Put-Call Parity Calculator
Check parity C − P = S − K·e^(−rT) on live quotes and quantify the arbitrage gap if it's violated.
Formula
Parity is model-free: it follows from no-arbitrage alone, so 'violations' on real screens almost always mean a dividend before expiry, hard-to-borrow stock, or one stale quote — each of which this gap quantifies.
Not financial advice — for informational and analytical use only. Verify all figures with a qualified professional before acting on them.
Need put-call parity calculator results fast? Analysts, founders, traders and finance professionals use the Put-Call Parity Calculator to skip the spreadsheet and get a defensible answer in one step — free, private and instant.

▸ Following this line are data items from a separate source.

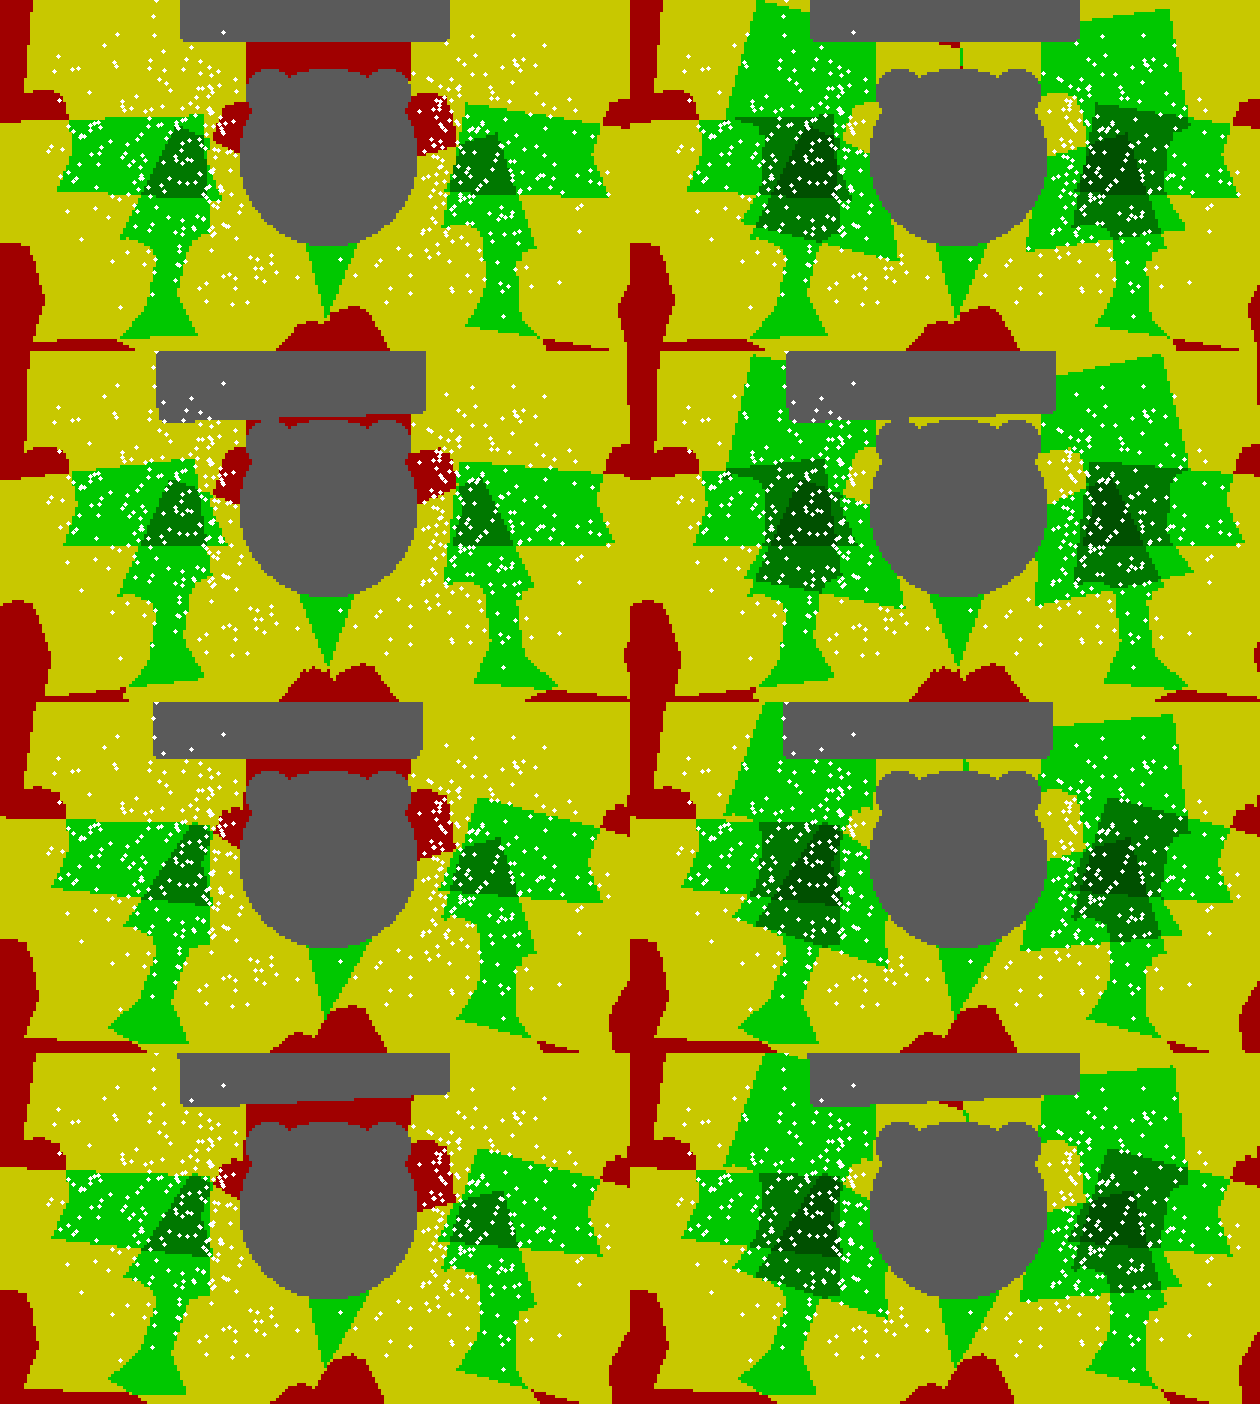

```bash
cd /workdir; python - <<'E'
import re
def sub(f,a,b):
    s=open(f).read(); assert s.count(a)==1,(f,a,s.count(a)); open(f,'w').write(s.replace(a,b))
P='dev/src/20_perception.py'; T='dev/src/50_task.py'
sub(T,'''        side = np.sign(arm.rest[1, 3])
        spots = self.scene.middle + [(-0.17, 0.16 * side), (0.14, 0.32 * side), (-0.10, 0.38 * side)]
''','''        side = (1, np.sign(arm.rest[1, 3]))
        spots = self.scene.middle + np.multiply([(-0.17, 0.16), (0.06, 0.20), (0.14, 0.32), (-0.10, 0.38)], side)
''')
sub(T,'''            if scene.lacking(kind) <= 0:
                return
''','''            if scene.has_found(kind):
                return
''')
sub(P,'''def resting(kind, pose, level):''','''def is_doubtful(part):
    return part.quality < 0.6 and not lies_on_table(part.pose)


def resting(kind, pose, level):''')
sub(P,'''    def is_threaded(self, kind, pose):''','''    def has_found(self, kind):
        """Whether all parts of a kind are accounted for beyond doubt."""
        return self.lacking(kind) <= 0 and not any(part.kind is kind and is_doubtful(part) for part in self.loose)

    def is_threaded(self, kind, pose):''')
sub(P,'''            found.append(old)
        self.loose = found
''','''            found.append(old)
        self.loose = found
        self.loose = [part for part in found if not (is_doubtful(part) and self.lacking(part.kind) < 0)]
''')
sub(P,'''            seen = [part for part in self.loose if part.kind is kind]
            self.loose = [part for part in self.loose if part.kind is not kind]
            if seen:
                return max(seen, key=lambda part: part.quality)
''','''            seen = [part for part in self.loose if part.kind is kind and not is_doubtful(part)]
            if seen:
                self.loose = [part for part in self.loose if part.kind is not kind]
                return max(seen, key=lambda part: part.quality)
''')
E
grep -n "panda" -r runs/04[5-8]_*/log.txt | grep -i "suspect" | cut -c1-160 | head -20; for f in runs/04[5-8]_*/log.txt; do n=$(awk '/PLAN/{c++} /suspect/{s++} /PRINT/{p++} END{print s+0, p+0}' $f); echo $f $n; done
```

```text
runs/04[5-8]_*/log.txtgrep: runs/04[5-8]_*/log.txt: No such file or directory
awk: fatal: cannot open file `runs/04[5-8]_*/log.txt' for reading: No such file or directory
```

About Put-Call Parity Calculator
Check parity C − P = S − K·e^(−rT) on live quotes and quantify the arbitrage gap if it's violated. Parity is model-free: it follows from no-arbitrage alone, so 'violations' on real screens almost always mean a dividend before expiry, hard-to-borrow stock, or one stale quote — each of which this gap quantifies. The governing relationship is C − P = S − K·e^(−rT). The Put-Call Parity Calculator computes entirely in your browser — free, private (your figures never leave your device) and instant, recalculating live as you change any input.
How to use Put-Call Parity Calculator
- 1Enter Call price, Put price, Spot price, Strike, Risk-free rate (%), Days to expiry into the Put-Call Parity Calculator.
- 2The result is computed automatically using C − P = S − K·e^(−rT) — there is no button to press.
- 3Change any input to model a different scenario, then copy or share the result.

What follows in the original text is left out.